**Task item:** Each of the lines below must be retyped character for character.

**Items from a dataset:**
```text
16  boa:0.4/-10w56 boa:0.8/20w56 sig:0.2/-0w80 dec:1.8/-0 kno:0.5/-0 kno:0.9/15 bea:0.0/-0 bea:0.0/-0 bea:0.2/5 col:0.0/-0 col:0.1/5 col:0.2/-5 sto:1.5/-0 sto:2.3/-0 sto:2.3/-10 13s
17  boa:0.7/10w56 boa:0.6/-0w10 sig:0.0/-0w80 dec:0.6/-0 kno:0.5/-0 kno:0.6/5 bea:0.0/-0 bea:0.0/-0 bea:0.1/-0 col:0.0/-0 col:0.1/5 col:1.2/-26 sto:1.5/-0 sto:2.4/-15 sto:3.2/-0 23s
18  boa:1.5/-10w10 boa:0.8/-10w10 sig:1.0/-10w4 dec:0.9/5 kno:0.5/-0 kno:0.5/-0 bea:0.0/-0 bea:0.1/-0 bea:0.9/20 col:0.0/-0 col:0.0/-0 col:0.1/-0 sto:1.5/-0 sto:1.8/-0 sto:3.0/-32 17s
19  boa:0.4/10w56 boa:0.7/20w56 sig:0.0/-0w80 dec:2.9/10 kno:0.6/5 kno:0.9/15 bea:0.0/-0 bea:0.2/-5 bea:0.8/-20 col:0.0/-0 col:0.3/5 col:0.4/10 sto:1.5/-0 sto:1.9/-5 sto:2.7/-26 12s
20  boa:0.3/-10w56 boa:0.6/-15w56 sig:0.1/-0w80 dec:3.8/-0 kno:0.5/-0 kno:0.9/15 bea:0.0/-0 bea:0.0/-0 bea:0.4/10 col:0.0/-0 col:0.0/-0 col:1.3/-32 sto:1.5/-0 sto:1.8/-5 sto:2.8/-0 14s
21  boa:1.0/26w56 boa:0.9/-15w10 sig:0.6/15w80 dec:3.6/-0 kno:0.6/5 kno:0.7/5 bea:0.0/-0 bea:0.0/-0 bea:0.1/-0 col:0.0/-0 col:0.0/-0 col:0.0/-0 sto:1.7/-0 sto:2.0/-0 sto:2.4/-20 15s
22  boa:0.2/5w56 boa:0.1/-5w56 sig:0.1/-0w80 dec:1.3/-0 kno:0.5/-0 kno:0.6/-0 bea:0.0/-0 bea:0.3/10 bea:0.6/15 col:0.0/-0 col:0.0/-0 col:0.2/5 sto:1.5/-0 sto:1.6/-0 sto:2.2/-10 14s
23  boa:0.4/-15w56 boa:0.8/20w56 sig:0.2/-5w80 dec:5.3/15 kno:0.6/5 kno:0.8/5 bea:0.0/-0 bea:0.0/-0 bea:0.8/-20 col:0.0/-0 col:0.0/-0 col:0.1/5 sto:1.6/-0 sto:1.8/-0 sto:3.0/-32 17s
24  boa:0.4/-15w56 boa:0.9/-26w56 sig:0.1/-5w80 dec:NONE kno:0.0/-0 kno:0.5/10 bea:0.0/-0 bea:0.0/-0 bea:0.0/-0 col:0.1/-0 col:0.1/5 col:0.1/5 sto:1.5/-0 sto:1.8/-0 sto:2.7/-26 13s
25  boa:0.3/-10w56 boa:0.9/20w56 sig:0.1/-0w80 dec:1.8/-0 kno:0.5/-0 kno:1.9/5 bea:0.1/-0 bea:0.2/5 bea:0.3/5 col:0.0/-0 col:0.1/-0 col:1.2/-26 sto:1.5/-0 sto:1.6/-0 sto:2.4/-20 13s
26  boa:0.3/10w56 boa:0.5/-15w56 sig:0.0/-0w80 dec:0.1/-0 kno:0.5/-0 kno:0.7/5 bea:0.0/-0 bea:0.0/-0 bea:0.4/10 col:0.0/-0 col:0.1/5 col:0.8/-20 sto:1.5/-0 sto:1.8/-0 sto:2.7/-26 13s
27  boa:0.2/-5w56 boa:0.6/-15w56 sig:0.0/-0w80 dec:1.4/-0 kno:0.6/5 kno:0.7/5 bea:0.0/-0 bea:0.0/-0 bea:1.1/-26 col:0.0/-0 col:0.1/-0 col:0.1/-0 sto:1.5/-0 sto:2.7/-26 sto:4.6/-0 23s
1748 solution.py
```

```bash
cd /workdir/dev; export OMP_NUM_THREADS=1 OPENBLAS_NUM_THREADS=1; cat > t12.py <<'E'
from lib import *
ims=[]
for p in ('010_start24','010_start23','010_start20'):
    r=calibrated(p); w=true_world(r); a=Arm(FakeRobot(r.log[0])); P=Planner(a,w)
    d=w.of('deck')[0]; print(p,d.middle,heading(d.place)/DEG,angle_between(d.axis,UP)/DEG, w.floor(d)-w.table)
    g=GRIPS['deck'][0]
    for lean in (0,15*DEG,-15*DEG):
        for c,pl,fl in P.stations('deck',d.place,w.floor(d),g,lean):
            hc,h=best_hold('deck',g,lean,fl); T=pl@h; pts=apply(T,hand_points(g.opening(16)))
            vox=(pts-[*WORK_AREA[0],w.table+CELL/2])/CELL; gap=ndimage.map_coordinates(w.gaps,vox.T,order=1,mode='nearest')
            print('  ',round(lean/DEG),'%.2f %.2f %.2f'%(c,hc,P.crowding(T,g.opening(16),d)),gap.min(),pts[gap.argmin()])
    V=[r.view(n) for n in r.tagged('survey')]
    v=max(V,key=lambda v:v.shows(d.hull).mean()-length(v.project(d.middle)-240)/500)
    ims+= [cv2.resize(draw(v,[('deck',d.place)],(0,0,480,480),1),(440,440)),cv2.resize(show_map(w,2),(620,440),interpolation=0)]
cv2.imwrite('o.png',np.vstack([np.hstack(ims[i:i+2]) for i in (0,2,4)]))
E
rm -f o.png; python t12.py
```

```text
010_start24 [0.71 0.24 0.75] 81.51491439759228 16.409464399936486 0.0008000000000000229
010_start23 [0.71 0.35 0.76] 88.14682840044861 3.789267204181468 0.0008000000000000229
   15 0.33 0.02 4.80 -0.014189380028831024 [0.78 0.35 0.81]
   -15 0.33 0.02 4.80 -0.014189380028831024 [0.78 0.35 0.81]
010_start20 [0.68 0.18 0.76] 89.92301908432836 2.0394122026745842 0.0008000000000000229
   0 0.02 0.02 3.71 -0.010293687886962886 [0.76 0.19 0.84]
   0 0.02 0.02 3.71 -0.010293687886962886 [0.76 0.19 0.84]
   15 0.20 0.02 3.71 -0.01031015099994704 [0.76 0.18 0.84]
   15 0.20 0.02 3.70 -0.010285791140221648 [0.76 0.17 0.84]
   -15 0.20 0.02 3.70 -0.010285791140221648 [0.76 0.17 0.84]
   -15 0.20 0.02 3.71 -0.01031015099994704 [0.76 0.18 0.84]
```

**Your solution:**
```text
16  boa:0.4/-10w56 boa:0.8/20w56 sig:0.2/-0w80 dec:1.8/-0 kno:0.5/-0 kno:0.9/15 bea:0.0/-0 bea:0.0/-0 bea:0.2/5 col:0.0/-0 col:0.1/5 col:0.2/-5 sto:1.5/-0 sto:2.3/-0 sto:2.3/-10 13s
17  boa:0.7/10w56 boa:0.6/-0w10 sig:0.0/-0w80 dec:0.6/-0 kno:0.5/-0 kno:0.6/5 bea:0.0/-0 bea:0.0/-0 bea:0.1/-0 col:0.0/-0 col:0.1/5 col:1.2/-26 sto:1.5/-0 sto:2.4/-15 sto:3.2/-0 23s
18  boa:1.5/-10w10 boa:0.8/-10w10 sig:1.0/-10w4 dec:0.9/5 kno:0.5/-0 kno:0.5/-0 bea:0.0/-0 bea:0.1/-0 bea:0.9/20 col:0.0/-0 col:0.0/-0 col:0.1/-0 sto:1.5/-0 sto:1.8/-0 sto:3.0/-32 17s
19  boa:0.4/10w56 boa:0.7/20w56 sig:0.0/-0w80 dec:2.9/10 kno:0.6/5 kno:0.9/15 bea:0.0/-0 bea:0.2/-5 bea:0.8/-20 col:0.0/-0 col:0.3/5 col:0.4/10 sto:1.5/-0 sto:1.9/-5 sto:2.7/-26 12s
20  boa:0.3/-10w56 boa:0.6/-15w56 sig:0.1/-0w80 dec:3.8/-0 kno:0.5/-0 kno:0.9/15 bea:0.0/-0 bea:0.0/-0 bea:0.4/10 col:0.0/-0 col:0.0/-0 col:1.3/-32 sto:1.5/-0 sto:1.8/-5 sto:2.8/-0 14s
21  boa:1.0/26w56 boa:0.9/-15w10 sig:0.6/15w80 dec:3.6/-0 kno:0.6/5 kno:0.7/5 bea:0.0/-0 bea:0.0/-0 bea:0.1/-0 col:0.0/-0 col:0.0/-0 col:0.0/-0 sto:1.7/-0 sto:2.0/-0 sto:2.4/-20 15s
22  boa:0.2/5w56 boa:0.1/-5w56 sig:0.1/-0w80 dec:1.3/-0 kno:0.5/-0 kno:0.6/-0 bea:0.0/-0 bea:0.3/10 bea:0.6/15 col:0.0/-0 col:0.0/-0 col:0.2/5 sto:1.5/-0 sto:1.6/-0 sto:2.2/-10 14s
23  boa:0.4/-15w56 boa:0.8/20w56 sig:0.2/-5w80 dec:5.3/15 kno:0.6/5 kno:0.8/5 bea:0.0/-0 bea:0.0/-0 bea:0.8/-20 col:0.0/-0 col:0.0/-0 col:0.1/5 sto:1.6/-0 sto:1.8/-0 sto:3.0/-32 17s
24  boa:0.4/-15w56 boa:0.9/-26w56 sig:0.1/-5w80 dec:NONE kno:0.0/-0 kno:0.5/10 bea:0.0/-0 bea:0.0/-0 bea:0.0/-0 col:0.1/-0 col:0.1/5 col:0.1/5 sto:1.5/-0 sto:1.8/-0 sto:2.7/-26 13s
25  boa:0.3/-10w56 boa:0.9/20w56 sig:0.1/-0w80 dec:1.8/-0 kno:0.5/-0 kno:1.9/5 bea:0.1/-0 bea:0.2/5 bea:0.3/5 col:0.0/-0 col:0.1/-0 col:1.2/-26 sto:1.5/-0 sto:1.6/-0 sto:2.4/-20 13s
26  boa:0.3/10w56 boa:0.5/-15w56 sig:0.0/-0w80 dec:0.1/-0 kno:0.5/-0 kno:0.7/5 bea:0.0/-0 bea:0.0/-0 bea:0.4/10 col:0.0/-0 col:0.1/5 col:0.8/-20 sto:1.5/-0 sto:1.8/-0 sto:2.7/-26 13s
27  boa:0.2/-5w56 boa:0.6/-15w56 sig:0.0/-0w80 dec:1.4/-0 kno:0.6/5 kno:0.7/5 bea:0.0/-0 bea:0.0/-0 bea:1.1/-26 col:0.0/-0 col:0.1/-0 col:0.1/-0 sto:1.5/-0 sto:2.7/-26 sto:4.6/-0 23s
1748 solution.py
```

```bash
cd /workdir/dev; export OMP_NUM_THREADS=1 OPENBLAS_NUM_THREADS=1; cat > t12.py <<'E'
from lib import *
ims=[]
for p in ('010_start24','010_start23','010_start20'):
    r=calibrated(p); w=true_world(r); a=Arm(FakeRobot(r.log[0])); P=Planner(a,w)
    d=w.of('deck')[0]; print(p,d.middle,heading(d.place)/DEG,angle_between(d.axis,UP)/DEG, w.floor(d)-w.table)
    g=GRIPS['deck'][0]
    for lean in (0,15*DEG,-15*DEG):
        for c,pl,fl in P.stations('deck',d.place,w.floor(d),g,lean):
            hc,h=best_hold('deck',g,lean,fl); T=pl@h; pts=apply(T,hand_points(g.opening(16)))
            vox=(pts-[*WORK_AREA[0],w.table+CELL/2])/CELL; gap=ndimage.map_coordinates(w.gaps,vox.T,order=1,mode='nearest')
            print('  ',round(lean/DEG),'%.2f %.2f %.2f'%(c,hc,P.crowding(T,g.opening(16),d)),gap.min(),pts[gap.argmin()])
    V=[r.view(n) for n in r.tagged('survey')]
    v=max(V,key=lambda v:v.shows(d.hull).mean()-length(v.project(d.middle)-240)/500)
    ims+= [cv2.resize(draw(v,[('deck',d.place)],(0,0,480,480),1),(440,440)),cv2.resize(show_map(w,2),(620,440),interpolation=0)]
cv2.imwrite('o.png',np.vstack([np.hstack(ims[i:i+2]) for i in (0,2,4)]))
E
rm -f o.png; python t12.py
```

```text
010_start24 [0.71 0.24 0.75] 81.51491439759228 16.409464399936486 0.0008000000000000229
010_start23 [0.71 0.35 0.76] 88.14682840044861 3.789267204181468 0.0008000000000000229
   15 0.33 0.02 4.80 -0.014189380028831024 [0.78 0.35 0.81]
   -15 0.33 0.02 4.80 -0.014189380028831024 [0.78 0.35 0.81]
010_start20 [0.68 0.18 0.76] 89.92301908432836 2.0394122026745842 0.0008000000000000229
   0 0.02 0.02 3.71 -0.010293687886962886 [0.76 0.19 0.84]
   0 0.02 0.02 3.71 -0.010293687886962886 [0.76 0.19 0.84]
   15 0.20 0.02 3.71 -0.01031015099994704 [0.76 0.18 0.84]
   15 0.20 0.02 3.70 -0.010285791140221648 [0.76 0.17 0.84]
   -15 0.20 0.02 3.70 -0.010285791140221648 [0.76 0.17 0.84]
   -15 0.20 0.02 3.71 -0.01031015099994704 [0.76 0.18 0.84]
```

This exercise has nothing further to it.